In 2006, the commission, which investigates discrimination in the workplace, logged 5,646 harassment complaints; a year later, that number grew to 6,977, according to the newspaper. The 2007 figure is twice what it was in 1991.
The EEOC has not researched the increase in hate crimes, but 70 nooses have been hung across the country since 20,000 marchers descended on Jena, La., to protest the seemingly harsh prosecution of six African-American males accused of beating a White classmate, Mark Potok of the Southern Poverty Law Center told USA Today.

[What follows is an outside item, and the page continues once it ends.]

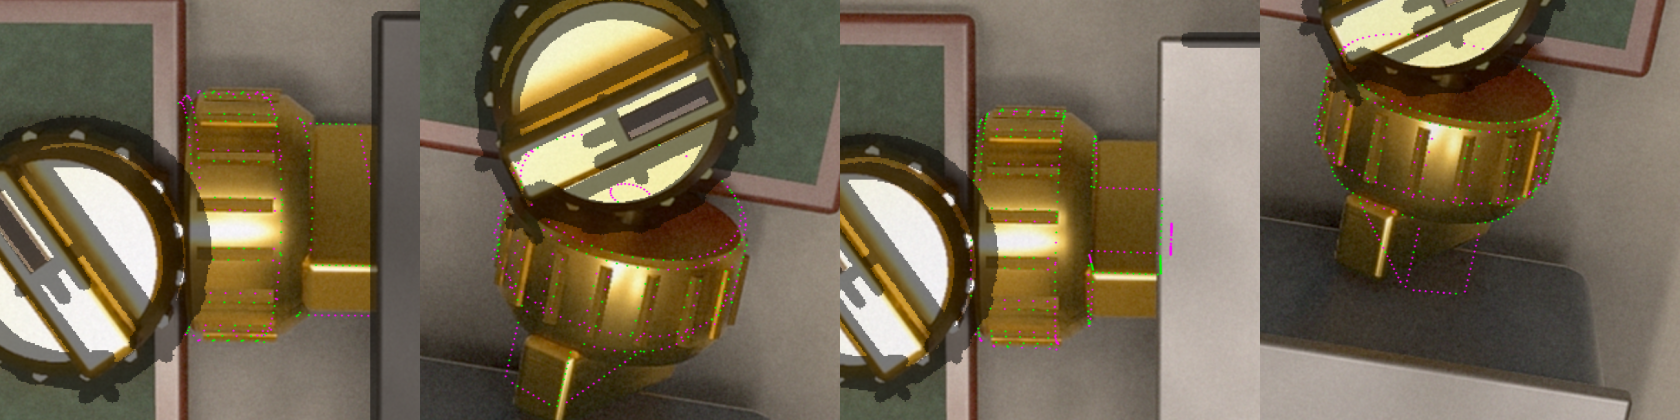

In the nation’s capital Tuesday, City Councilman Kwame Brown introduced an anti-noose bill. “The noose has been out of control in the country,” says Brown. “At some point, America needs to send the message that this will not be tolerated. It’s not a joke.”
But Susan Goering, executive director of the ACLU of Maryland, argues that it is even more important to protect freedom of expression, even if that expression is offensive to some. Goering, who helped write Maryland’s noose legislation, says such laws can be crafted to be constitutional if they make it a crime to trespass on private property.
“Hanging a noose is an expression of opinion that amounts to free speech, and it’s a problem to criminalize free speech,” Goering says. “No one is protected by an unconstitutional law.”